2022–2023 rate normalisation: The ECB's most aggressive tightening cycle since monetary union — 450 basis points in 14 months — repriced European sovereign bonds sharply. Japanese holders faced mark-to-market losses. The impact is visible in bilateral holdings as some reallocation toward shorter durations occurred.
Bank of Japan Yield Curve Control exit (2024–2025): As the BoJ normalised policy, Japanese domestic yields rose for the first time in years. The historical yield arbitrage driving Japanese institutions offshore partially narrowed. Whether this produces sustained repatriation of Japanese capital from European bonds is one of the key structural questions for European fixed income markets going forward.
Annual Total — Japan Outward Debt to Europe
Aggregate of all reporting European counterpart countries. S2 = year-end semiannual period.

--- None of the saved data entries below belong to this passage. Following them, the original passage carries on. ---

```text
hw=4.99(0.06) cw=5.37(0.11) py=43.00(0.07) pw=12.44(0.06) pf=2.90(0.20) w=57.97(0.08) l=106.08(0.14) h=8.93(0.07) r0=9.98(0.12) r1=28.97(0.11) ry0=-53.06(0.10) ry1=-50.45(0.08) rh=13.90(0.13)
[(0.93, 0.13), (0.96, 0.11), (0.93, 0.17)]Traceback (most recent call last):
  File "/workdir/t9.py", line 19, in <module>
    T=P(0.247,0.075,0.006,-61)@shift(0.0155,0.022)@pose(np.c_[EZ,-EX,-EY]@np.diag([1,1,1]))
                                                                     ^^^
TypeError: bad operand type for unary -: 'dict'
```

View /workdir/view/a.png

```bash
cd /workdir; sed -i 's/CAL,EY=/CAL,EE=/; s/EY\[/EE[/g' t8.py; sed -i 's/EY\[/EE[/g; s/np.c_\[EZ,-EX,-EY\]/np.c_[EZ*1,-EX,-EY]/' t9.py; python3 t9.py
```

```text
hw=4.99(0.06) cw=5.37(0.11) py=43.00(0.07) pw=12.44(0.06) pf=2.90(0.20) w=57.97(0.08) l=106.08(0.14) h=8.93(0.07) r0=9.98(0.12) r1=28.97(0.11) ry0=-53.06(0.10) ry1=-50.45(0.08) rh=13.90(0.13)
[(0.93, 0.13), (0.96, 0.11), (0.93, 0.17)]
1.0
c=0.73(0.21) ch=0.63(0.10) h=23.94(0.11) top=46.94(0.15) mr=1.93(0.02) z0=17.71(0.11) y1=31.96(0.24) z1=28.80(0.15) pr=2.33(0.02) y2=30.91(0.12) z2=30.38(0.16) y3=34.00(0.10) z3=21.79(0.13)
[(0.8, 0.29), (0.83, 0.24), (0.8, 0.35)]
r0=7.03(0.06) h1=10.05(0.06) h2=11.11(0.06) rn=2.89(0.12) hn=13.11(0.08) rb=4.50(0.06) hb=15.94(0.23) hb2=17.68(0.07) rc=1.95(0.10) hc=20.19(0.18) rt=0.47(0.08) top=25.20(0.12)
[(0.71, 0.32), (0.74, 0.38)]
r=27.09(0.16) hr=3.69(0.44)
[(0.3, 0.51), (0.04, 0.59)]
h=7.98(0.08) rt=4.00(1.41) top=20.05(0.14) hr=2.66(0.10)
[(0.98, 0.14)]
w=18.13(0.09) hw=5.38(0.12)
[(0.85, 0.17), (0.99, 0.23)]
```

| Period | Total ($B) | Top Holdings |
|---|---|---|
| 2014-S2 | $801B | France: $215.8B · United Kingdom: $138.7B · Germany: $133.6B |
| 2015-S2 | $722B | France: $193.2B · United Kingdom: $127.5B · Germany: $107.4B |
| 2016-S2 | $722B | France: $211.8B · United Kingdom: $120.0B · Germany: $100.6B |
| 2017-S2 | $764B | France: $213.8B · United Kingdom: $121.5B · Germany: $112.7B |
| 2018-S2 | $791B | France: $228.1B · United Kingdom: $128.8B · Netherlands: $101.0B |
| 2019-S2 | $836B | France: $249.7B · United Kingdom: $124.3B · Germany: $104.8B |
| 2020-S2 | $937B | France: $263.3B · United Kingdom: $145.8B · Germany: $109.2B |
| 2021-S2 | $858B | France: $238.1B · United Kingdom: $143.0B · Germany: $99.0B |
| 2022-S2 | $625B | France: $175.1B · United Kingdom: $104.2B · Netherlands: $71.9B |
| 2023-S2 | $630B | France: $177.6B · United Kingdom: $107.7B · Germany: $74.0B |
| 2024-S2 | $543B | France: $145.1B · United Kingdom: $108.1B · Germany: $56.6B |
Data source: IMF Portfolio Investment Positions (PIP) / CPIS. REPORTING_COUNTRY=JPN. ACCOUNTING_ENTRY=A. INSTRUMENT=F3 (debt securities). COUNTERPART_COUNTRY=individual European economies. Semiannual. Covers publicly traded debt under BPM6.